また、契約内容のチェックや法律相談などについては、弁護士や司法書士に依頼することも一つの方法です。

彼らの専門的な知識を活用することで、法律上の問題を未然に防ぐことができます。

親族間任意売却は、自力で全てを行うのは困難なケースも多く見受けられます。

任意売却に強い不動産会社や法律専門家によるサポートを活用し、安心して親族間売買を進めましょう。

 

まとめと注意点

親族間任意売却は、親族間で直接行う不動産売買の一つです。

適正な価格で取引を行い、売買契約書をしっかりと作成し、必要に応じて専門会社によるサポートを受けることが重要となります。

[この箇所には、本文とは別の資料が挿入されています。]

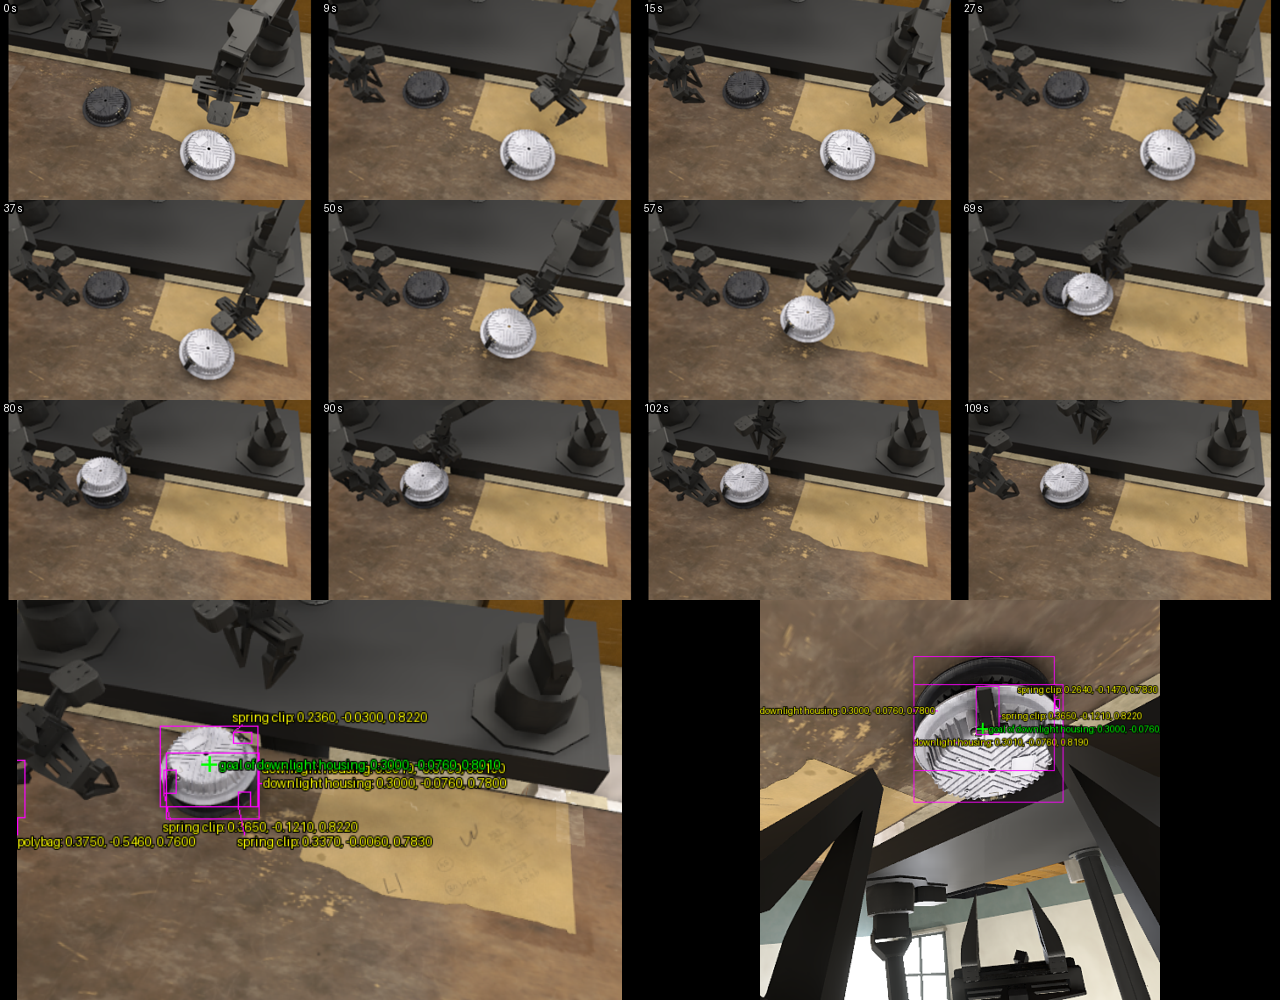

親族間売買は一般的な不動産売買よりも手続きが複雑であり、適切な価格設定や契約書の作成、税務上の問題など、様々な注意点があります。

特に、「みなし贈与」による贈与税の問題や、売買契約時の具体的な内容の明記などは特に重要です。

また、任意売却に強い不動産会社などの専門家の助けを借りることで、これらの問題を未然に防ぐことが可能です。

親族間での取引だからこそ、信頼関係を保つためにも正確な手続きを行うことが求められます。

この記事を参考に、親族間任意売却が円滑に進むよう心掛けてください。

そして、何か問題が発生した際には、迅速に専門家に相談しましょう。

親族間売買は簡単に見えて難しいものですが、きちんとした準備と手続きを行うことで、スムーズな売買が可能となります。

この記事が少しでもお役に立てましたら幸いです。